Игорь Натанович

Когда первый снег лёг на крыши старых домов по линии Замоскворечья, словно тончайшая пыль времени, Игорь Натанович вновь почувствовал — зима пришла не только в мир, но и в душу.

Он жил один, в квартире с высокими потолками, тёмными шторами и книжными полками, полными пыльных томов. Когда-то здесь звучали голоса — голос Анны, тихий, как осенняя листва, голос маленькой Лизы, певучий и неуемный. Но теперь только тиканье часов на стене, словно капельщик времени, отмерявший ему одиночество.

Игорь Натанович был учителем латинского языка. Не профессором, не доктором наук — просто учитель, будто сам пришедший из эпохи Цицерона. Он держал спину прямо, носил очки в круглой оправе и неизменно говорил с учениками, словно обращался к ним с кафедры в Сорбонне.

Молодёжь его не любила — слишком строг, слишком старомоден. Но иногда один-два ученика в году останавливались у его доски чуть дольше, чем требовала программа. И тогда начинался урок — настоящий, когда речь шла уже не о склонениях и временах, а о том, что такое virtus, о том, почему Катон молчал, когда Цезарь входил.

Но, как и всё истинное, эти моменты были редки.

В тот вечер он, как обычно, вернулся домой к семи. Снял пальто, поправил галстук перед зеркалом — даже дома он оставался собой, а не тем, кем его хотело видеть безвкусное время.
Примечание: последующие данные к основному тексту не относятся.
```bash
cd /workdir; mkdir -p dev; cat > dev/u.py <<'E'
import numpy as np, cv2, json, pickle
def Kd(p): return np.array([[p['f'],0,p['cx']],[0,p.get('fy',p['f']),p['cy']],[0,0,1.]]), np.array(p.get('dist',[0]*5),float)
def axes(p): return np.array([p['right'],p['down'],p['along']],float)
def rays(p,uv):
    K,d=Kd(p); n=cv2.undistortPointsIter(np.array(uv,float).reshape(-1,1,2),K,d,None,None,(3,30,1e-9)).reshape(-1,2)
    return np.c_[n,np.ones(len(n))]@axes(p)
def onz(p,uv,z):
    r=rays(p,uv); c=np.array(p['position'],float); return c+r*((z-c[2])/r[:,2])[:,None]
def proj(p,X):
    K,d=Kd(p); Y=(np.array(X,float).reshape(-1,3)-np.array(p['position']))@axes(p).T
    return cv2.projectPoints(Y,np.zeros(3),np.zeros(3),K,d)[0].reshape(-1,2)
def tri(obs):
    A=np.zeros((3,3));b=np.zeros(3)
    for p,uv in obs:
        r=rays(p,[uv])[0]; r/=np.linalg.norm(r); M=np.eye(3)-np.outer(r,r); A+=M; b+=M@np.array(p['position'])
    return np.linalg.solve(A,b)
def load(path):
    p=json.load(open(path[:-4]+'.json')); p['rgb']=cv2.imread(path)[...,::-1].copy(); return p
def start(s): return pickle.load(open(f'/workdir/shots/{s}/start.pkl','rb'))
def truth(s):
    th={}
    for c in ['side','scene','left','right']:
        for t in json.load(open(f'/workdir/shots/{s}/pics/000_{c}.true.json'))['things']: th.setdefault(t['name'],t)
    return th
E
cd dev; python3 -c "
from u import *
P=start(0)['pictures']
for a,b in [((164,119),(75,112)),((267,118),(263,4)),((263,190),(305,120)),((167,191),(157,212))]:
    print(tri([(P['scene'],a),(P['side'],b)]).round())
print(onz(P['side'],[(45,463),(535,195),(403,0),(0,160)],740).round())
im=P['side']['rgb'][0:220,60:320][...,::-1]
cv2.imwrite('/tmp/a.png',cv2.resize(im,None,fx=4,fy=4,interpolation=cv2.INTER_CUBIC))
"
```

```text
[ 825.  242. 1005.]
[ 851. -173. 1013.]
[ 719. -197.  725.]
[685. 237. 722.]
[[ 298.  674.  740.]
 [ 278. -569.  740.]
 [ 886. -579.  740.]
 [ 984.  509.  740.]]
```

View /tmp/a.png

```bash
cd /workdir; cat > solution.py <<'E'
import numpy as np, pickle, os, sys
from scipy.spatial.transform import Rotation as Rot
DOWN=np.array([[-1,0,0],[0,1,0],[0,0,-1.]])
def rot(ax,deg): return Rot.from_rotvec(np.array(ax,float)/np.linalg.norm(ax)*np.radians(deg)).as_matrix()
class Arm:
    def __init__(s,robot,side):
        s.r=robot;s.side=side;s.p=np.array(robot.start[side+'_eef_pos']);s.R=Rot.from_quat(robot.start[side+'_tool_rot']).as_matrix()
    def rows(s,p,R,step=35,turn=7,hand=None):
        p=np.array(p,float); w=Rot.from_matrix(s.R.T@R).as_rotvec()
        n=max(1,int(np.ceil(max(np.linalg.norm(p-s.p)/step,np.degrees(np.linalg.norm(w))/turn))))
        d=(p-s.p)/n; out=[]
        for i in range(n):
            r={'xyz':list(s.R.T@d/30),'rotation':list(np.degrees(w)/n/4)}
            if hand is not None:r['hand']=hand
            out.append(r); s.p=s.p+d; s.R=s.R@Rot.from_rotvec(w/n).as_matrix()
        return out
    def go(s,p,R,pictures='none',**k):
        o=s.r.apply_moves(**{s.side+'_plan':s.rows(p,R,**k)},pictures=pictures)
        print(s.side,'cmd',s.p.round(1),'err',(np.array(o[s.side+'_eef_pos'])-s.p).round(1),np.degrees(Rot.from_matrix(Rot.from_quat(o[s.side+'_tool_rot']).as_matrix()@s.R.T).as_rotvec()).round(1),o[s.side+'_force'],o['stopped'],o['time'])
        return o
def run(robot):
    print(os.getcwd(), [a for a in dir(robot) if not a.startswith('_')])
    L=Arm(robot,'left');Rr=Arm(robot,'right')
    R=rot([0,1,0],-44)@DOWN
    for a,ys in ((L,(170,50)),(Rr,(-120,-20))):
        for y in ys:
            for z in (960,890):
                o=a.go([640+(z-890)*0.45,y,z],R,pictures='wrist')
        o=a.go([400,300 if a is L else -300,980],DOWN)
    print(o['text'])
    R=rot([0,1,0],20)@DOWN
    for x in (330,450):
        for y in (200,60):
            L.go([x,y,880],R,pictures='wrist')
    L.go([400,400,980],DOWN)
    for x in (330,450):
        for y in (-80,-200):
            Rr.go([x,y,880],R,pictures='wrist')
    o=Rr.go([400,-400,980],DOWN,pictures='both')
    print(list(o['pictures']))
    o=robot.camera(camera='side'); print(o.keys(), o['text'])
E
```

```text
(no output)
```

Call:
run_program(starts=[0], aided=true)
На кухне замурлыкал медный самовар, и в окно, затуманенное морозом, вдруг постучали.

Он вздрогнул. Кто в наше время стучит в окна?

На подоконнике сидела кошка. Белая, как только может быть белым снег на куполах монастыря. Она смотрела прямо в глаза Игорю Натановичу. И ему показалось — в её взгляде было что-то узнаваемое.

Он открыл окно. Кошка вошла, как хозяйка, обогнула комнату, остановилась у полки с латинскими книгами, и, прыгнув, улеглась прямо на De Natura Rerum Лукреция.

— Ты тоже предпочитаешь стоицизм эпикуреизму? — спросил он шутливо.

Кошка не ответила. Но с этого вечера она осталась.

И что-то начало меняться. В квартире вновь зазвучала музыка — Игорь Натанович доставал старые пластинки с баховскими хоралами. Он начал прогуливаться по вечерам — не из нужды, а ради удовольствия видеть, как фонари тают в снегу. А однажды, входя в класс, он впервые за долгие годы улыбнулся ученикам — и один мальчик в третьем ряду поднял голову от телефона.

— Salvete, discipuli, — сказал он.

И было в его голосе нечто такое, что даже самые равнодушные в первый раз задумались: а не сокрыто ли в этом мёртвом языке нечто живое?

Прошло время.

Игорь Натанович умер весной. Спокойно, во сне. Говорят, он лежал с книгой Вергилия на груди. На его похоронах было не так уж много людей — несколько бывших учеников, двое-трое коллег, одна седая библиотекарша. И кошка, сидевшая у могильного холма и глядевшая куда-то сквозь облака, туда, где, быть может, души праведников восседают рядом с Платоном.

А через месяц в той самой школе, где он преподавал, появился кружок латинского языка. Его организовал тот самый мальчик с третьего ряда.

На двери висела табличка:
«Клуб имени Игоря Натановича. Veritas in silentio.»

И вечно юный латинский язык, как весенний ветер в проулках старой Москвы, вновь прошептал: Tempus fugit, memoria manet.